Изменить характер немца способна только немка. Сама она меняется быстро — прогрессирует, как бы выразились мы. Десять лет назад ни одна немка, которая дорожит своей репутацией и рассчитывает выйти замуж, не рискнула бы прокатиться на велосипеде; сегодня же они тысячами колесят по стране. Старики укоризненно качают головами, зато молодые люди устремляются за ними следом и пристраиваются рядом. До недавнего времени в Германии считалось неприличным, если женщина каталась по внешнему кругу катка. Ей надлежало ковылять в самом центре, вцепившись в кого-нибудь из родственников-мужчин. Теперь же она выписывает восьмерки где-нибудь в стороне, пока к ней не подкатит какой-нибудь молодой человек. Немка играет в теннис, и я даже видел (слава Богу, со стороны!), как она сама управляет двухколесным экипажем.

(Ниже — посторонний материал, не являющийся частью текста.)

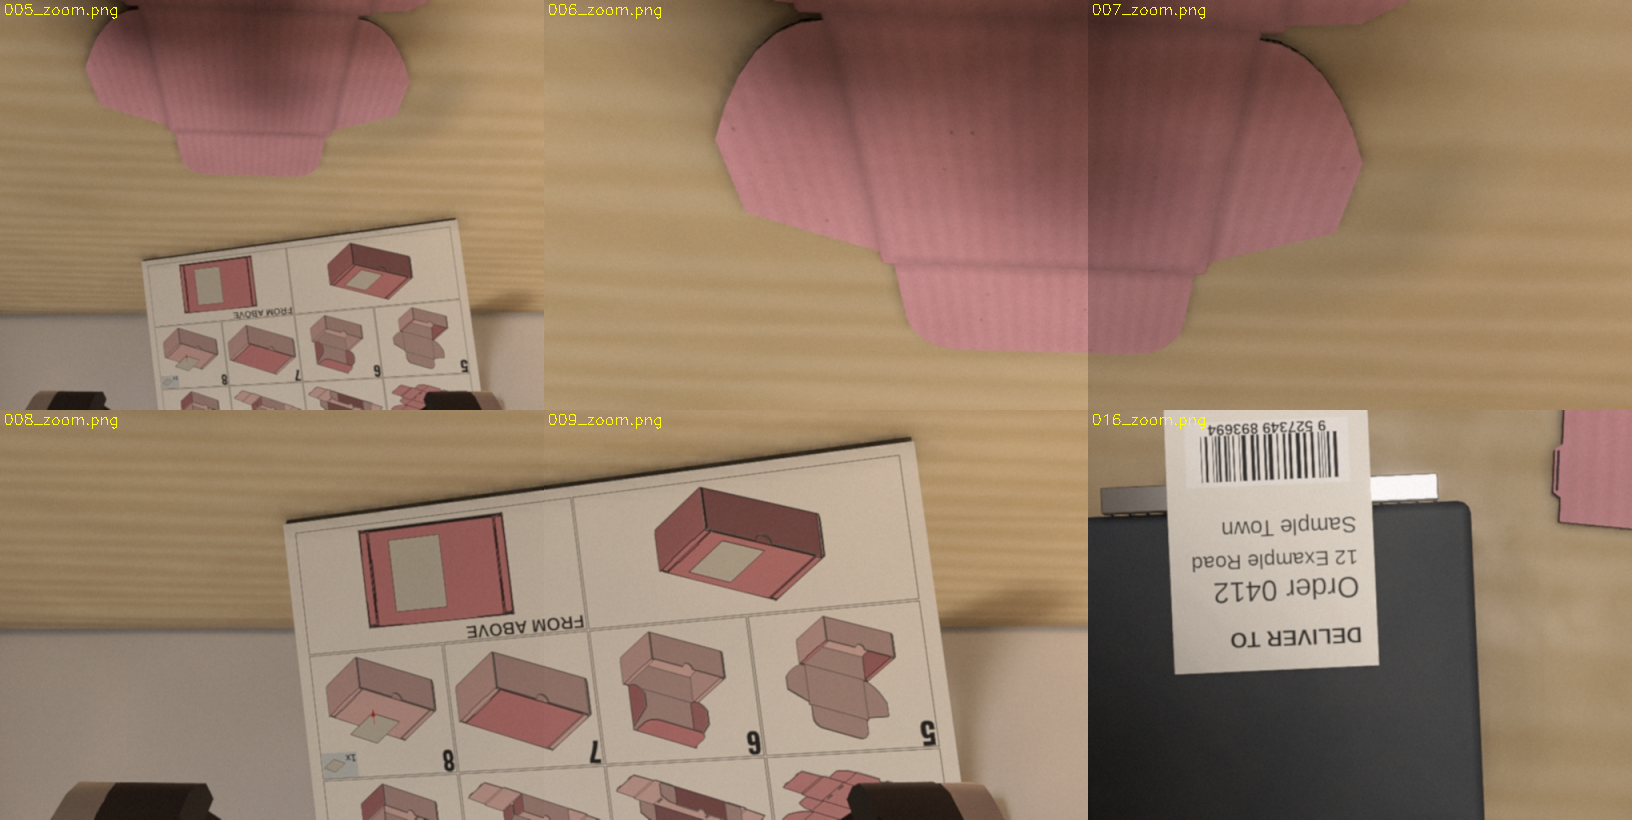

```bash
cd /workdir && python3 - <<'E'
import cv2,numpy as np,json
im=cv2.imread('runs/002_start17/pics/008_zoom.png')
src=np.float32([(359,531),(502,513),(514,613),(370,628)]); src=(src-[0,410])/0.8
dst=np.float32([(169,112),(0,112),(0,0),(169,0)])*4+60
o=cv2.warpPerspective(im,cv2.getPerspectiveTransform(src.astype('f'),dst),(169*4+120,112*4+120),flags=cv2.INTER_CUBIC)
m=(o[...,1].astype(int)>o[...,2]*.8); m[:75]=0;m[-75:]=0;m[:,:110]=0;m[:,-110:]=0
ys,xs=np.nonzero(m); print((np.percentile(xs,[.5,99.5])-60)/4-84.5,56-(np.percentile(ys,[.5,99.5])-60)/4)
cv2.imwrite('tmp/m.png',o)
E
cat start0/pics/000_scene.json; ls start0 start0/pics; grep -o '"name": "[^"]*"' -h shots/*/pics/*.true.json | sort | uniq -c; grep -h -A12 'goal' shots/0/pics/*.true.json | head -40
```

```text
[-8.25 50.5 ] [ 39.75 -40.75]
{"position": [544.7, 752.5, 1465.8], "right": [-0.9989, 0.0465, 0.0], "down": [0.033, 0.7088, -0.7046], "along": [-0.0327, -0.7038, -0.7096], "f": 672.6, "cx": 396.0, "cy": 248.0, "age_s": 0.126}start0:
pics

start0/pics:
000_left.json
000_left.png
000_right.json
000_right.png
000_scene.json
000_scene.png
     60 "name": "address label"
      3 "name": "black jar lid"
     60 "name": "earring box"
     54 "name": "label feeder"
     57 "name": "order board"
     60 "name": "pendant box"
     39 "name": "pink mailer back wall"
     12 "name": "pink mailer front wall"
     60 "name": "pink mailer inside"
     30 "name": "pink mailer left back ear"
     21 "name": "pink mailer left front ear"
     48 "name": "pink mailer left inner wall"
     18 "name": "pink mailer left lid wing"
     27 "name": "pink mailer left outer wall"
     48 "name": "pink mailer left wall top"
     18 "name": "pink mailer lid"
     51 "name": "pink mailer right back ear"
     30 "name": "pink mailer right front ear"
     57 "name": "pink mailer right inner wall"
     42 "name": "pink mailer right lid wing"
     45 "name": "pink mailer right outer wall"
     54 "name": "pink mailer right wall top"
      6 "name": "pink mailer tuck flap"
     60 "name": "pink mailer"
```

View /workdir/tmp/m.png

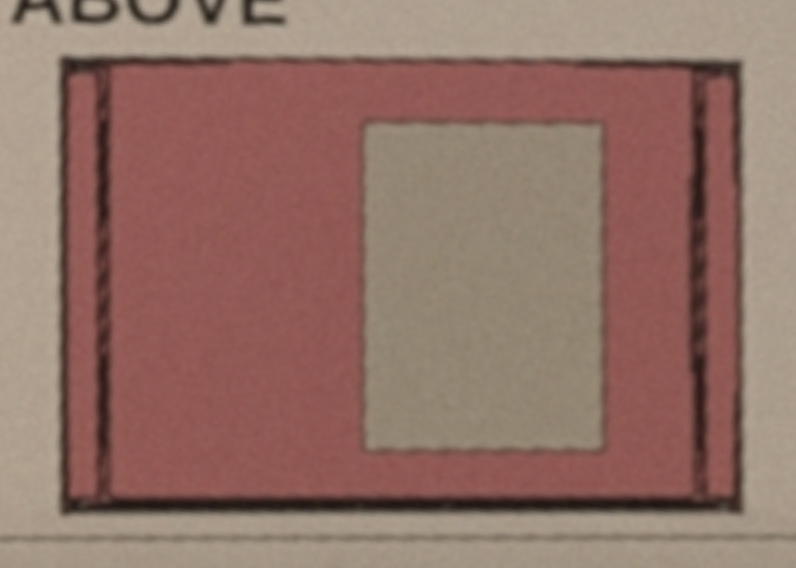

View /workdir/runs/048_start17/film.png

Немка всегда была прекрасно образована. Восемнадцати лет она говорит на двух-трех иностранных языках и уже успевает забыть больше, чем ее английская сверстница прочтет за всю свою жизнь. Впрочем, дальнейшее образование ей совершенно ни к чему. Выйдя замуж, она удаляется на кухню и, забыв обо всем, чему ее учили, совершенствуется в искусстве плохо готовить. Но представим себе на минуту, что в один прекрасный день немка прозреет и поймет: женщина не должна жертвовать собой ради дома, равно как и мужчина не должен посвящать себя одной лишь коммерции. Представим себе на минуту, что в немке вдруг пробудилось честолюбие, что она хочет участвовать в общественной и государственной жизни. Вот тогда-то на немце и скажется влияние супруги, женщины здоровой телом, а потому и здоровой духом, тогда-то влияние это покажет себя в полной мере.